As part of a second quarter earnings conference call with financial analysts, Sempra Energy senior officials Tuesday confirmed that they have ongoing negotiations with at least four separate parties for capacity at the proposed Cameron, LA liquefied natural gas (LNG) receiving terminal, and they expect to have the facility’s 1.5 Bcf/d capacity fully subscribed by the end of this year. They also expect to project finance the facility, which will begin construction in the next two months, following Monday’s announcement of an initial capacity deal with Italy’s ENI S.p.A.
In response to a question from analysts, Sempra COO Don Felsinger said ENI “felt quite comfortable with our terminal and the prices we were offering, and as we continue to have discussions with other individuals that we have signed [agreements to negotiate] with, we feel confident we will fill up the remaining capacity at Cameron some time by year-end and then start working on Port Arthur.”
The ENI deal, which includes access to an undisclosed portion of capacity in a takeaway pipeline that Sempra is developing in conjunction with the LNG receiving terminal, will supply the San Diego-based energy holding company with coverage of its cost, plus a return on its investment, in the $700 million Cameron facility, which was the first terminal permitted by the Federal Energy Regulatory Commission in 25 years, according to Sempra CEO Stephen Baum.
“My rule for our developers is that we be assured through contracts of recovery of our investment, plus a return, before we begin construction of a LNG facility,” Baum said. “I didn’t insist that we have 100% of the capacity contracted, although it did happen that was the case in Energia Costa Azul [in North Baja California, Mexico, which is already under construction].
“With respect to the Cameron facility, we are really quite confident because of negotiations that are in advanced stages with other parties for capacity at that terminal in addition to the 600 million-per-day now contracted by ENI,” said Baum, drawing short of putting a precise time frame on the negotiations, although confirming that two of the four parties include Tractebel LNG North America LLC and Russia’s Gazprom. “We’re quite confident of them, but I don’t want to tie them to a particular time frame.
“The 600 million cubic feet daily completely pays for the terminal with a return, and we have enough interest [from others in buying capacity] to spill over to our Port Arthur facility.”
CFO Neal Schmale said in response to further analysts’ questions that “over time, we expect to be project financed” at both LNG terminals. “Exactly how much would be project financed would depend on market conditions at the time the transaction is done, but with the kind of contracts we have supporting these facilities, they are very amiable to project financing.”

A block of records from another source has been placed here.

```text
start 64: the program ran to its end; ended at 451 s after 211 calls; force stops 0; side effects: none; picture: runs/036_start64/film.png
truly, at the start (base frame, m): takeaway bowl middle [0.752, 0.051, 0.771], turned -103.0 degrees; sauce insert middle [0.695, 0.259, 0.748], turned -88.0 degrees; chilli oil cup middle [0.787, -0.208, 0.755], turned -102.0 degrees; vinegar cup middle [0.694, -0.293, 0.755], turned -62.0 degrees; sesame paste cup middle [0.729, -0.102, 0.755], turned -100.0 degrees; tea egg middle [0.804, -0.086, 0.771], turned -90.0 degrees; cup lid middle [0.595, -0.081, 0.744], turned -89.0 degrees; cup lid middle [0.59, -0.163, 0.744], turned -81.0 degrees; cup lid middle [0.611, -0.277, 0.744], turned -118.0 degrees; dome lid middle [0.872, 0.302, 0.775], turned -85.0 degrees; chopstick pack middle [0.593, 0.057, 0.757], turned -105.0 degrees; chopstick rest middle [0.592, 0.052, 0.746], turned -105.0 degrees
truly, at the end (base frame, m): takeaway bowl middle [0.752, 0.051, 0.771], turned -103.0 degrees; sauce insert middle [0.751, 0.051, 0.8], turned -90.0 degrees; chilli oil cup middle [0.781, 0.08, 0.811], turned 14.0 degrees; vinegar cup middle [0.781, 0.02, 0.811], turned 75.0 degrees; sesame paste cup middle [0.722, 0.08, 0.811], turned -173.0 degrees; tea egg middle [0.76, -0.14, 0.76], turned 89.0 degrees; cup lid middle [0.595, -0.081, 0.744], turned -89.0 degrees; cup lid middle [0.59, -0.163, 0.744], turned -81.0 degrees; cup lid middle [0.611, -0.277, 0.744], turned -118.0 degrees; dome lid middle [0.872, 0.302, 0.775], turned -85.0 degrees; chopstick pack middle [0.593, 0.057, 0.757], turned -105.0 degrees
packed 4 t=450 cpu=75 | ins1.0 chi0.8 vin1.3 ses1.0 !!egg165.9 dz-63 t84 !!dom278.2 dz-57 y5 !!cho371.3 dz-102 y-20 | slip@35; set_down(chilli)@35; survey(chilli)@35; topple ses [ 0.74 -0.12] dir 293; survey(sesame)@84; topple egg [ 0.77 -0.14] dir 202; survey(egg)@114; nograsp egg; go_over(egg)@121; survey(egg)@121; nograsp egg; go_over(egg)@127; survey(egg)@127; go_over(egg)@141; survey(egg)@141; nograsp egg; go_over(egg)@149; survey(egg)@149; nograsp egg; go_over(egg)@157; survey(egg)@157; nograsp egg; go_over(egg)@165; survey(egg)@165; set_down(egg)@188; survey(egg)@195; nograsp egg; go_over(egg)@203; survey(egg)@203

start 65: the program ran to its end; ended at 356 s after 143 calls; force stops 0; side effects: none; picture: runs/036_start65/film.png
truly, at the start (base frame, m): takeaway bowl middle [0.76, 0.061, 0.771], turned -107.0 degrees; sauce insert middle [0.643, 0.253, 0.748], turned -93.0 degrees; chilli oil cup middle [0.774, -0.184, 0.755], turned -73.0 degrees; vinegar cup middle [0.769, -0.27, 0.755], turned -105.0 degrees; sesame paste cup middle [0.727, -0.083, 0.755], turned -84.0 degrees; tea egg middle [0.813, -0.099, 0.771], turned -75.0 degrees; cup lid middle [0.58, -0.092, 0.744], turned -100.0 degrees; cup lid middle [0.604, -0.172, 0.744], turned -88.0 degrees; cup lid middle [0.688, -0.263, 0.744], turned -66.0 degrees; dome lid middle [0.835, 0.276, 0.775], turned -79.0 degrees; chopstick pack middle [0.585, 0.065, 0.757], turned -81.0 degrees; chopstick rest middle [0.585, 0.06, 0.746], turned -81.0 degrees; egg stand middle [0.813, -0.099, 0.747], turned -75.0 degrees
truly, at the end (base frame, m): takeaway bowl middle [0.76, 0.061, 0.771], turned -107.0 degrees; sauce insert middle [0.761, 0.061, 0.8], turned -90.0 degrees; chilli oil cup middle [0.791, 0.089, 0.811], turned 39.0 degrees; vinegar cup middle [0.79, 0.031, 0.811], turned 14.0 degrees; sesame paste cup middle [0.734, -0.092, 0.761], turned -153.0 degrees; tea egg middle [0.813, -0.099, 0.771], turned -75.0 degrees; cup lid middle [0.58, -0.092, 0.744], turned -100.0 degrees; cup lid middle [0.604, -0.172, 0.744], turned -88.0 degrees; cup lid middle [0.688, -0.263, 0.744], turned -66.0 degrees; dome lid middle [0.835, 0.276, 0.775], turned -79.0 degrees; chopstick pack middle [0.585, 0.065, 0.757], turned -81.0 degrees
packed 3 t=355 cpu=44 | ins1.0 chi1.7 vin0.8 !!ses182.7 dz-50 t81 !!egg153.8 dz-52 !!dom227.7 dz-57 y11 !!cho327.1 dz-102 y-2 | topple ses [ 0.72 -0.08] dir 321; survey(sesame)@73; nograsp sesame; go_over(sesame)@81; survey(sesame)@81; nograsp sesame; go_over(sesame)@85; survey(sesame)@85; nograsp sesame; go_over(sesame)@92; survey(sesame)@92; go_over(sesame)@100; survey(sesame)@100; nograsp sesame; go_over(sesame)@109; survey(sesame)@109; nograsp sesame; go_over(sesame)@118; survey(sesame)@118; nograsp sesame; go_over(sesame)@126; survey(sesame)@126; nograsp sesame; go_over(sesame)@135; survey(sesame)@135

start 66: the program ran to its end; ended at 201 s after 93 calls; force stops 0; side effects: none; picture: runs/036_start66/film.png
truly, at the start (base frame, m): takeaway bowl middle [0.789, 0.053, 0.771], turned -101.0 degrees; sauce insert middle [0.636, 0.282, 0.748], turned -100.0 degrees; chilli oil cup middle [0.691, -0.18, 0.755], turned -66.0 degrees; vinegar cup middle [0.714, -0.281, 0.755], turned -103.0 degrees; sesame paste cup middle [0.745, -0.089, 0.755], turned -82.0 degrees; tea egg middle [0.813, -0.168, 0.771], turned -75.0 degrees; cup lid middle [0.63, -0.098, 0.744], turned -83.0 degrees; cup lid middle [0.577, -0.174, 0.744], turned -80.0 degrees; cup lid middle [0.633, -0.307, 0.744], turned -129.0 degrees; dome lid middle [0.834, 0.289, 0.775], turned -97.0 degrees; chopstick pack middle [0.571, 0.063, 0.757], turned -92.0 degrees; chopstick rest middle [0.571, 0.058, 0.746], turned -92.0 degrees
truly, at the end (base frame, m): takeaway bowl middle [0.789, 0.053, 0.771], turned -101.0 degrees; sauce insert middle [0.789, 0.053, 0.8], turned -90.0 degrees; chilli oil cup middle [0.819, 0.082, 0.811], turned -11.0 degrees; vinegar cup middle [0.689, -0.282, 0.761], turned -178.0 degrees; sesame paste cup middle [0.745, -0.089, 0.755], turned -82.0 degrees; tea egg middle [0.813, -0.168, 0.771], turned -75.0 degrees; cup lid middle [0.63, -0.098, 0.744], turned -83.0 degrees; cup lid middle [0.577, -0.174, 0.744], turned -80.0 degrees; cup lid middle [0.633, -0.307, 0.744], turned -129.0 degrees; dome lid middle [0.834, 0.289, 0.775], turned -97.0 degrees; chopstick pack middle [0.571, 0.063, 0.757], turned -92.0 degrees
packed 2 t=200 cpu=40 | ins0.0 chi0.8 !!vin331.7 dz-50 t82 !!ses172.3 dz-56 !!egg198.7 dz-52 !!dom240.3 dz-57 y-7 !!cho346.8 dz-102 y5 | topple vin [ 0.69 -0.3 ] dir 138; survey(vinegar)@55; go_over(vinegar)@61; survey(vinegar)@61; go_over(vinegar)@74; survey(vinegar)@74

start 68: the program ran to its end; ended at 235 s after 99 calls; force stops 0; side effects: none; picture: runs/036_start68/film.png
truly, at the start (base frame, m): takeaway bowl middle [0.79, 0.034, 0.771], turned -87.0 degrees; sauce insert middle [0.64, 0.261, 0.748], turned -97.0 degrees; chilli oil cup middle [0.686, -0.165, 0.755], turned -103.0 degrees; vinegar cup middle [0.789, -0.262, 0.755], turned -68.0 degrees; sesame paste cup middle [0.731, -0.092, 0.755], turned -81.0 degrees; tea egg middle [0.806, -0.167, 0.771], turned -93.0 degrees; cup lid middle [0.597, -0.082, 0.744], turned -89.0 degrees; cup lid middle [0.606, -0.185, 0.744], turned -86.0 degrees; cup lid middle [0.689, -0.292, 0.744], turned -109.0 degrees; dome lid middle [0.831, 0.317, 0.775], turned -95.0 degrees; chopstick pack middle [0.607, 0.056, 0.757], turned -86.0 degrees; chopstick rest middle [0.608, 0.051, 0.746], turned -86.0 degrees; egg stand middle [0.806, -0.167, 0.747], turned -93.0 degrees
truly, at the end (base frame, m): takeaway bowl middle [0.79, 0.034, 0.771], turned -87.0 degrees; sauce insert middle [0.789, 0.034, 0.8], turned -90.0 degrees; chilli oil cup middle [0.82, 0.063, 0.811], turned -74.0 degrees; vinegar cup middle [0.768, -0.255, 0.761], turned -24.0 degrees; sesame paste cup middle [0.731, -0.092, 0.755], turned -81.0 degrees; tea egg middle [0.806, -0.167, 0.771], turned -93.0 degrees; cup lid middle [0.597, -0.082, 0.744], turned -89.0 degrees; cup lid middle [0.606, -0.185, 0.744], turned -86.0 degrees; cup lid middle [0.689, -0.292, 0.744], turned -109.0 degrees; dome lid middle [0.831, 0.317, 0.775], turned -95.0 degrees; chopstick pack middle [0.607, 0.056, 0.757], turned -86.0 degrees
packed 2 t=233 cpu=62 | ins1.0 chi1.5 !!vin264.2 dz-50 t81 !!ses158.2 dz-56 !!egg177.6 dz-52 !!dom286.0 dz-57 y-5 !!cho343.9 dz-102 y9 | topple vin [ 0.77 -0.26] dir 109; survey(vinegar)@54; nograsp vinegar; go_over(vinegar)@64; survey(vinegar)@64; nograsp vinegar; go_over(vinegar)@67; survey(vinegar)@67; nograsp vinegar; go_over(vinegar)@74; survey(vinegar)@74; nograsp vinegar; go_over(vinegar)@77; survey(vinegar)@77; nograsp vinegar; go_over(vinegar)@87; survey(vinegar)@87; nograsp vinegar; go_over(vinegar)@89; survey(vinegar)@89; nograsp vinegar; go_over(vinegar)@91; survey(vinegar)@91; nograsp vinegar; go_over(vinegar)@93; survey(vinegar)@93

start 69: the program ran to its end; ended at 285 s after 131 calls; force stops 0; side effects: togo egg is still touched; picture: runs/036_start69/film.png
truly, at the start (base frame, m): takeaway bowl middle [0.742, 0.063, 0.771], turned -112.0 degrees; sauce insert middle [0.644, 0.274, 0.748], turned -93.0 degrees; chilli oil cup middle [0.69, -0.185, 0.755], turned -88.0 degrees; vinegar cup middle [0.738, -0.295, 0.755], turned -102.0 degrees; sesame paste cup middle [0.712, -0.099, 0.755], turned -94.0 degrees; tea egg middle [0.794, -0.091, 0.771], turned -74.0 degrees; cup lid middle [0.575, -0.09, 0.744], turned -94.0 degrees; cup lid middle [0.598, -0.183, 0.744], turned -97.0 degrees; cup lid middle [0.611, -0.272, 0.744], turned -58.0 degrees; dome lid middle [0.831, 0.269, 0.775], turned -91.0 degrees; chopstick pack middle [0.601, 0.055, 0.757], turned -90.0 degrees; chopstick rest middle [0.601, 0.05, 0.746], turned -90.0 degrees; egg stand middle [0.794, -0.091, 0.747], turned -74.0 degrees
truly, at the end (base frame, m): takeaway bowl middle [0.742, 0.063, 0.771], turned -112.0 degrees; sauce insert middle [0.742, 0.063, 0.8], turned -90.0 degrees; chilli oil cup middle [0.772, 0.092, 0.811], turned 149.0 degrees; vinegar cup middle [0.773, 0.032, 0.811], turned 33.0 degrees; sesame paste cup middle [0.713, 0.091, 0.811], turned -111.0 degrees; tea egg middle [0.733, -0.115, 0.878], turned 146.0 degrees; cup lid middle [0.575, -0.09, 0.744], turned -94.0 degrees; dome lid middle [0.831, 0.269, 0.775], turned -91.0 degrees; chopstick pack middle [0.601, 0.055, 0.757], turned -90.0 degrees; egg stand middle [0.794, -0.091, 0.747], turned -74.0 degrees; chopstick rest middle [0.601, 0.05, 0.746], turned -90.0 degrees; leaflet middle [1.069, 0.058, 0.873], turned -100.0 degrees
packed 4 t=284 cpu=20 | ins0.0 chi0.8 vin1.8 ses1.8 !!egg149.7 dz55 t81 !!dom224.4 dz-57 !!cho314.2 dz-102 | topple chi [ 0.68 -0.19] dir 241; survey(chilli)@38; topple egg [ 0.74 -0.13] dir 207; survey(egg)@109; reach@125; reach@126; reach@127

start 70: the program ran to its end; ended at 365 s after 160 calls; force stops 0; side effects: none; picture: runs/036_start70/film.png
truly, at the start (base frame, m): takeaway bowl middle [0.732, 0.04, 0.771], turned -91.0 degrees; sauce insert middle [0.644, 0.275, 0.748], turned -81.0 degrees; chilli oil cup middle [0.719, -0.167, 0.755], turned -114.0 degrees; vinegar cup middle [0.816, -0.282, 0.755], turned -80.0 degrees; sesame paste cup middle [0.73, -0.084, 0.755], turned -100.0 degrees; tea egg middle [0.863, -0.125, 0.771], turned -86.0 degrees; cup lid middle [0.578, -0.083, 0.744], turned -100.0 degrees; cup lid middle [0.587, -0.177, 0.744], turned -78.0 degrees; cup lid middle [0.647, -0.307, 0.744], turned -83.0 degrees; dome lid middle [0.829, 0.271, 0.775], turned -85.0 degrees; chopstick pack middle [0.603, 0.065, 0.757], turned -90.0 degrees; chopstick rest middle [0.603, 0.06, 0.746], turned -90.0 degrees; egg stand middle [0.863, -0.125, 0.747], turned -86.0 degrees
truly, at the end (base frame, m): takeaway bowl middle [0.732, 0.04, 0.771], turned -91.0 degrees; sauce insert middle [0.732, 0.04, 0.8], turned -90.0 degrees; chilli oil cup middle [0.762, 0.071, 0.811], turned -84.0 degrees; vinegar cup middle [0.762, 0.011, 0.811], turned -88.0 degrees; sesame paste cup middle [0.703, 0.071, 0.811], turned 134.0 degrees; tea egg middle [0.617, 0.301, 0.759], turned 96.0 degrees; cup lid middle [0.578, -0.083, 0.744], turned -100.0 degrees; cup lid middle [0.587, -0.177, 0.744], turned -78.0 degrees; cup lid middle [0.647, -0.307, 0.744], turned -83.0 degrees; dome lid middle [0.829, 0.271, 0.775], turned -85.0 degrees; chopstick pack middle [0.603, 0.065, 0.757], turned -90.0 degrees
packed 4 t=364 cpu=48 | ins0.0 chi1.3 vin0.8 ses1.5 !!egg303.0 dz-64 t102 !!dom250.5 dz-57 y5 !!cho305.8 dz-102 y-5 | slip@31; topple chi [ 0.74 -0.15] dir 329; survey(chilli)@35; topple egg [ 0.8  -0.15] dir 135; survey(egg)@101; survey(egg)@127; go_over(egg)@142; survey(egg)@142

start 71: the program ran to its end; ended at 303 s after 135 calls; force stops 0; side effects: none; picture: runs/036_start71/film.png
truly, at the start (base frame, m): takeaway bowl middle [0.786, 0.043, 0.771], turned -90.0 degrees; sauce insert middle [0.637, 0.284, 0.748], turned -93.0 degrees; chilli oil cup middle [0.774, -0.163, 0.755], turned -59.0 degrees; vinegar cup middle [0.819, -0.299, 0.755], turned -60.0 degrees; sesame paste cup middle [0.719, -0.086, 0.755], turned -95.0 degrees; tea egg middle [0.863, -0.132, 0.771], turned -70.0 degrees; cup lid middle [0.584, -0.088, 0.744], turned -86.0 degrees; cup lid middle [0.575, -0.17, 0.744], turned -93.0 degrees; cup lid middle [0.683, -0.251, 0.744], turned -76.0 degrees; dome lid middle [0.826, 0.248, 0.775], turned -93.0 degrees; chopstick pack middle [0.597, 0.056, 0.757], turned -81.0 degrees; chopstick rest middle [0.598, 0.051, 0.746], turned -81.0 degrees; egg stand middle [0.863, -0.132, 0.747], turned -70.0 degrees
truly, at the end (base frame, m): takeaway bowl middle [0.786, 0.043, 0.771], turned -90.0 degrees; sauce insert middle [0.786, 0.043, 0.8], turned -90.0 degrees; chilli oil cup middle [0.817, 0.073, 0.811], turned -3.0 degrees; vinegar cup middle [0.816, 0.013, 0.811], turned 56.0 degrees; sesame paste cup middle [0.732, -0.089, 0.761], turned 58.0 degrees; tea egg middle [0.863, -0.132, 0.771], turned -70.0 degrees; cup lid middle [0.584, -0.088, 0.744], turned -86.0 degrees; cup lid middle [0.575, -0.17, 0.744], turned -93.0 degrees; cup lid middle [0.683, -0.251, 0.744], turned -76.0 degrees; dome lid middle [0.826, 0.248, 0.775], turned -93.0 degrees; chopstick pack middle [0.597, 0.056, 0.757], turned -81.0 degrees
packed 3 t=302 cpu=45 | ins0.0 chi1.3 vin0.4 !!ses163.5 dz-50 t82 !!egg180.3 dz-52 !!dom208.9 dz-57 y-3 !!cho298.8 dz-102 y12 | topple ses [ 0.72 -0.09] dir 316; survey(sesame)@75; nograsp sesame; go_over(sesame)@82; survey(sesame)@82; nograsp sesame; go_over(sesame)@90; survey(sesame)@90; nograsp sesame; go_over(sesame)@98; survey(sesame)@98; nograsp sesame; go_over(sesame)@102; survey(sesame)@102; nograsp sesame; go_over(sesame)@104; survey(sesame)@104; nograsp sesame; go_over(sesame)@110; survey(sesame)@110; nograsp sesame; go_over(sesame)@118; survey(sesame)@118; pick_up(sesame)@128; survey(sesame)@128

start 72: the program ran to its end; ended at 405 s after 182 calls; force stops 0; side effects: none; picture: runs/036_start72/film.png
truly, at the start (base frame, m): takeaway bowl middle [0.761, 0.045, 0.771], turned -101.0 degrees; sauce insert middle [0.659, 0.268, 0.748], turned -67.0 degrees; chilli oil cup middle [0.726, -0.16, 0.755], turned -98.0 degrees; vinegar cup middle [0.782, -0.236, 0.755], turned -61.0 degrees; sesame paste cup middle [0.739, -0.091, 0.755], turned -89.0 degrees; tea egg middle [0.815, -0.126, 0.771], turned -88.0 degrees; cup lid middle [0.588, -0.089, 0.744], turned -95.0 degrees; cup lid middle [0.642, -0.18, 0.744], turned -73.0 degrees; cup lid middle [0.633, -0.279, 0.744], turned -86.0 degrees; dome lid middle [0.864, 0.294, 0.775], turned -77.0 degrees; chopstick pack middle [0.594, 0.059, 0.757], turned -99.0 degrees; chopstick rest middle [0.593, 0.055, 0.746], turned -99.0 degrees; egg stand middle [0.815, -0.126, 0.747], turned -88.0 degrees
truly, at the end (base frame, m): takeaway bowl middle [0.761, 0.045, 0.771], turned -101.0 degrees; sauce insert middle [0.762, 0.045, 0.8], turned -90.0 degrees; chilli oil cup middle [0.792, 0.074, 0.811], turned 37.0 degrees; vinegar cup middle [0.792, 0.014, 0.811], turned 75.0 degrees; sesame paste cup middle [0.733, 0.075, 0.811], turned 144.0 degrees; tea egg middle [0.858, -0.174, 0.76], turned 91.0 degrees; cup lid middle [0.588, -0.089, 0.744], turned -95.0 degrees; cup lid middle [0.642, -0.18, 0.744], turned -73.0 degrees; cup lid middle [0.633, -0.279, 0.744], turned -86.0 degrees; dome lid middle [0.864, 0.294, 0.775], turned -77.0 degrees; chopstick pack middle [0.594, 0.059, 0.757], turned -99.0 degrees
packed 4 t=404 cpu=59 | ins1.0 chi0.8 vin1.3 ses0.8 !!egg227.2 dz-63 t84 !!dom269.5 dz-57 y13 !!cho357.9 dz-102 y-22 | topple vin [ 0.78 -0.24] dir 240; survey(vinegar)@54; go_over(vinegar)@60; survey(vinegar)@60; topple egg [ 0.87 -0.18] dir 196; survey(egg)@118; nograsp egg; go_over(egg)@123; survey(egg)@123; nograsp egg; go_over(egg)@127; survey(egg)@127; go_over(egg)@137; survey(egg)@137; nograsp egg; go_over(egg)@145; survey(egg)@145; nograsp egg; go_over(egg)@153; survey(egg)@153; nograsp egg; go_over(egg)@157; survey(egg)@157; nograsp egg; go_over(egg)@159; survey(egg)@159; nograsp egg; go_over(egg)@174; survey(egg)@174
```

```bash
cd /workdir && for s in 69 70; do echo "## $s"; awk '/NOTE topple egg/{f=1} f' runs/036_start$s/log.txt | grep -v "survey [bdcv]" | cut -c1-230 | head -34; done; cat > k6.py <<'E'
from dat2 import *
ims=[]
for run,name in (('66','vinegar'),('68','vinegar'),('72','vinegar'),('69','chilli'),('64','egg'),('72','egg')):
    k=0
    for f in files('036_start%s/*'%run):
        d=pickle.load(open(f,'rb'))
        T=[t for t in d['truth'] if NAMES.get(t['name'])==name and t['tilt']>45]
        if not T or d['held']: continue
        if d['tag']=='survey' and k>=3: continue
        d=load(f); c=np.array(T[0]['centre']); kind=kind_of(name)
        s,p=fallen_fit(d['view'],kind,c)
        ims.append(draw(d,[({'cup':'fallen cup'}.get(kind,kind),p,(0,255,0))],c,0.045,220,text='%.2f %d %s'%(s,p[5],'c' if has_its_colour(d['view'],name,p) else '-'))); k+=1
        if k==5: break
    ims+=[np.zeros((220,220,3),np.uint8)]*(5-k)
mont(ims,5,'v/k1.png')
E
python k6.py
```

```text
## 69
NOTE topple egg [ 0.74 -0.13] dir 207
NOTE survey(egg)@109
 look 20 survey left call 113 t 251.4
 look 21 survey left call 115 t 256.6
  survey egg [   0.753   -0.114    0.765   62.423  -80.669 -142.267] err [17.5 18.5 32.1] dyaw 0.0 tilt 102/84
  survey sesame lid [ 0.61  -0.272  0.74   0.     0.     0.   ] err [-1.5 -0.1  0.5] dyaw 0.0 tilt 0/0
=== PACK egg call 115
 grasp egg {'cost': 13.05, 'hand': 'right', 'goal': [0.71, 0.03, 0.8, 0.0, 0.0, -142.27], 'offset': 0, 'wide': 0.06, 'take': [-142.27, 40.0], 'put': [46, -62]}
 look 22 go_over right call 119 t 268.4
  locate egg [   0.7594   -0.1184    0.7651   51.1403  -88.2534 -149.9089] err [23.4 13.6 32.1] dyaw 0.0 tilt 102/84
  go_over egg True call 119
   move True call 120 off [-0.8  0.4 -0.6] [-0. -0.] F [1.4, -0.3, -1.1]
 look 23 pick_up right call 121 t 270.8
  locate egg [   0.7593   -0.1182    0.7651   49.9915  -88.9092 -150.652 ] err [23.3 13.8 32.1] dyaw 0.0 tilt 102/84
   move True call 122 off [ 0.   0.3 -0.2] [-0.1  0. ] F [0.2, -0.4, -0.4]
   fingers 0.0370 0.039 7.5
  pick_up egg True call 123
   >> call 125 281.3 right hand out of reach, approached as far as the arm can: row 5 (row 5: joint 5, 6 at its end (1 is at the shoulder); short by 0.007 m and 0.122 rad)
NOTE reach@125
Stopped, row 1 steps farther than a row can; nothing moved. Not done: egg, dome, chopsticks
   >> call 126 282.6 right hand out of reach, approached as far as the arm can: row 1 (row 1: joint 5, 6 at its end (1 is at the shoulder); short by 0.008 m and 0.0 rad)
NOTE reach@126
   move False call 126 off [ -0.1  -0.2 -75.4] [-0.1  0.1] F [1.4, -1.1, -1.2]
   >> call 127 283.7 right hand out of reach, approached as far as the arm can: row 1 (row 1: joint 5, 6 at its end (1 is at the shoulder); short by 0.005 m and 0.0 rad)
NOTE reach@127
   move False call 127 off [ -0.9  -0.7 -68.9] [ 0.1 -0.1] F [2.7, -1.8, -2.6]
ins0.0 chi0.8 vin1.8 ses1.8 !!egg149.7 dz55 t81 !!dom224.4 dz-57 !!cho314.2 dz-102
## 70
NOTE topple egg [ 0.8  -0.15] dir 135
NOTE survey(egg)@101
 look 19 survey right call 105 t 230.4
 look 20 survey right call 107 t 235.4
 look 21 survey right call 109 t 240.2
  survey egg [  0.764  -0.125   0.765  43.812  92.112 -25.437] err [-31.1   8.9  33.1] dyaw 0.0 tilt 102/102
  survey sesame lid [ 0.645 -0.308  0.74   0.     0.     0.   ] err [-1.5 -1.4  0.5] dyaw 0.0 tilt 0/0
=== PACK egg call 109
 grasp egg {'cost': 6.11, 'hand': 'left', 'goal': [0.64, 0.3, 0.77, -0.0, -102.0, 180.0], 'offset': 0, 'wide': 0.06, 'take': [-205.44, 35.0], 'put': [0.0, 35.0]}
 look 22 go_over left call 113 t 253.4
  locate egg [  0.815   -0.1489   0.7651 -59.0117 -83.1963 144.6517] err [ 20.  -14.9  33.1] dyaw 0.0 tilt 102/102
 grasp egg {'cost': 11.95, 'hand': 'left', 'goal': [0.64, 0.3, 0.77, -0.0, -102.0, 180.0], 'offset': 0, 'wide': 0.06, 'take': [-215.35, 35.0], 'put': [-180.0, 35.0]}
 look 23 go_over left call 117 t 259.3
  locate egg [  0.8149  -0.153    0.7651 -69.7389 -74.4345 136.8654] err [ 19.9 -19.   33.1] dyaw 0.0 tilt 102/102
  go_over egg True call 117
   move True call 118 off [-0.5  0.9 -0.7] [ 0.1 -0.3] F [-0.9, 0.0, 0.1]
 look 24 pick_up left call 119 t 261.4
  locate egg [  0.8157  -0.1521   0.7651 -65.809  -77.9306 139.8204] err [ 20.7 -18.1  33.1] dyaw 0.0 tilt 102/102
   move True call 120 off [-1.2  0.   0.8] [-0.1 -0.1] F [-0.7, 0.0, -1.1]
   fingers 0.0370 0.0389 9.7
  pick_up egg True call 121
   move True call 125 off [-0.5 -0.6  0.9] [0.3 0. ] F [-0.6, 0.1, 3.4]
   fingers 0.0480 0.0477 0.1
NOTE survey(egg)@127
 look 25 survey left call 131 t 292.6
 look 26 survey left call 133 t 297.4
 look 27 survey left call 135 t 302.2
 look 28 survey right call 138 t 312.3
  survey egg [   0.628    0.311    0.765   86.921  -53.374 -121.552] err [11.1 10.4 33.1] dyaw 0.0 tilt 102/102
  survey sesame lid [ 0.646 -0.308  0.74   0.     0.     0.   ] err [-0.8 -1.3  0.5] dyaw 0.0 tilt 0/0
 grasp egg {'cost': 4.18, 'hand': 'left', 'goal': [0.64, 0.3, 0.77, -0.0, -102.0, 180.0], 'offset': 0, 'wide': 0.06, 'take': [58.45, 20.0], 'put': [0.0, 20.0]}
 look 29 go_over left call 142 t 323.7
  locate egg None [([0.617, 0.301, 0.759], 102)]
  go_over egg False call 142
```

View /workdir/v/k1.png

Sempra officials continued to stress the company’s progress in the LNG terminal development, along with strong earnings from its other major business sectors, particularly its two California-based utilities, as reason for its increasingly favorable earnings projections. Felsinger reiterated the company’s bullish outlook for LNG, in particular in the United States:
“We still believe that by 2012 the country will need seven or eight new terminals, and the majority of those will be located in the Gulf, but we feel very confident with the locations that we have at Cameron and Port Arthur (TX) that we are in the sweet spot in the Gulf in terms of access to pipelines for takeaway to major markets and to take advantage of basis [price] differentials.”